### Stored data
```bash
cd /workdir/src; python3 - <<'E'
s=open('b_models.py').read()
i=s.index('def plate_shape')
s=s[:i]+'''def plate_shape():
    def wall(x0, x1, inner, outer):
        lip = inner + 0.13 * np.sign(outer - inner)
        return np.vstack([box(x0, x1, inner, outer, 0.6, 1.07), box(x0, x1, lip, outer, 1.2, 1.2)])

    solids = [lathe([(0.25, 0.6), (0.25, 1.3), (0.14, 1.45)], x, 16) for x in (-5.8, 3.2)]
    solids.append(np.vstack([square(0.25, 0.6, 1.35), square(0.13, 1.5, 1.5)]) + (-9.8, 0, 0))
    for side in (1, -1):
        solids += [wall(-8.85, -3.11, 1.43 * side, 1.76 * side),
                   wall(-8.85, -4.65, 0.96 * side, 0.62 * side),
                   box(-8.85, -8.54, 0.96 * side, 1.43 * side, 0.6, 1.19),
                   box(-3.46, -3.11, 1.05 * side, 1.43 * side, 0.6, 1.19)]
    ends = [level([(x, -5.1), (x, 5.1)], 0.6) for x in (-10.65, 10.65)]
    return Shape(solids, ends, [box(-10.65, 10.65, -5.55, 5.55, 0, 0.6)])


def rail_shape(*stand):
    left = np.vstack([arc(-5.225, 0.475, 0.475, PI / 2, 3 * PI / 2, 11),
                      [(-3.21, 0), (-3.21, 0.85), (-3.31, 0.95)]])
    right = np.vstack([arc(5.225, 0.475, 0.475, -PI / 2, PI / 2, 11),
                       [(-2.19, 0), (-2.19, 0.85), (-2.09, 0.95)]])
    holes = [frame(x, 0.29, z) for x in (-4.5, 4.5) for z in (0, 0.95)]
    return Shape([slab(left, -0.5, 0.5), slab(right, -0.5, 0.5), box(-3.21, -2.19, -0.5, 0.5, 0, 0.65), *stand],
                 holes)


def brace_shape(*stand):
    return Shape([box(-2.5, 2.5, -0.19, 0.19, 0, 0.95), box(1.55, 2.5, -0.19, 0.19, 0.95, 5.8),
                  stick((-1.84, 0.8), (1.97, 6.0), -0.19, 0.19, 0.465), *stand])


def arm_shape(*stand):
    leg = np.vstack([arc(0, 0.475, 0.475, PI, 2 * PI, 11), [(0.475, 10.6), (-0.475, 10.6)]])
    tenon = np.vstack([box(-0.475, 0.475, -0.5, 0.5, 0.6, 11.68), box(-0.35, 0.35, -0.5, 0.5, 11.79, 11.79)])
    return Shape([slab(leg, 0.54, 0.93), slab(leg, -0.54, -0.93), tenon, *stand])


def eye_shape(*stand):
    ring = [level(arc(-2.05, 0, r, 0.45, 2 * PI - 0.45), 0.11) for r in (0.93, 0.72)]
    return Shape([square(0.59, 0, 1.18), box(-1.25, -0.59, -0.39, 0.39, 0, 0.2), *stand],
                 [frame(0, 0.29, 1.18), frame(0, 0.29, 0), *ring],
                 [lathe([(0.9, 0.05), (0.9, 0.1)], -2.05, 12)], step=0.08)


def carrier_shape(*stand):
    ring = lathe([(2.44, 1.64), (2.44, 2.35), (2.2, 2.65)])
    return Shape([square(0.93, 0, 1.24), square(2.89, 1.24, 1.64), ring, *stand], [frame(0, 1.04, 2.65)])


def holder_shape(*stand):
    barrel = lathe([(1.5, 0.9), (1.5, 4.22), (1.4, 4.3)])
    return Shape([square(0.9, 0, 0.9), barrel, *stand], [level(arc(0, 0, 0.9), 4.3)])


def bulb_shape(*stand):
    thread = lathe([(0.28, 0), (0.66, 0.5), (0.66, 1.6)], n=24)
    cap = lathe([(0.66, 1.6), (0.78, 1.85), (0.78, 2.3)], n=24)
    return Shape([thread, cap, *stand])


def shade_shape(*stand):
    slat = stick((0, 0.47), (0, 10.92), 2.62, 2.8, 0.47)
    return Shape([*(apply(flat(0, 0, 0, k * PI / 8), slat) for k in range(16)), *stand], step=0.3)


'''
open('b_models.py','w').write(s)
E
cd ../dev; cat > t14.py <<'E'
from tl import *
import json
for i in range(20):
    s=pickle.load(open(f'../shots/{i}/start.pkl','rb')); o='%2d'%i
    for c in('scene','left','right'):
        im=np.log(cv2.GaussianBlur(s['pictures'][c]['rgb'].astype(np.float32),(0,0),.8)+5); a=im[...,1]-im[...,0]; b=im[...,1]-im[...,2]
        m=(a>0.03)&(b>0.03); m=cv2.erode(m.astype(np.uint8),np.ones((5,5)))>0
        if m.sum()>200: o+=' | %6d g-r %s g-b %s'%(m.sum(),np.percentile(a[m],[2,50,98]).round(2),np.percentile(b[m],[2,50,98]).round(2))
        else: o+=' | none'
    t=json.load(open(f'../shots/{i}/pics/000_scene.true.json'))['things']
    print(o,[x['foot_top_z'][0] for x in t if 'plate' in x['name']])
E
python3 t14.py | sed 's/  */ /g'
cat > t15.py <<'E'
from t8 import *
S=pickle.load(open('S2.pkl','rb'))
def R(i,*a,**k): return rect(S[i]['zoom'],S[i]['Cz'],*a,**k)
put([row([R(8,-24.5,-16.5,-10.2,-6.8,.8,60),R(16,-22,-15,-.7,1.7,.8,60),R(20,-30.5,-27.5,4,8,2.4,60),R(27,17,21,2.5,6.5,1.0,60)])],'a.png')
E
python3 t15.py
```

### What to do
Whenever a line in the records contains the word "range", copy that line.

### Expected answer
    return Shape([*(apply(flat(0, 0, 0, k * PI / 8), slat) for k in range(16)), *stand], step=0.3)
for i in range(20):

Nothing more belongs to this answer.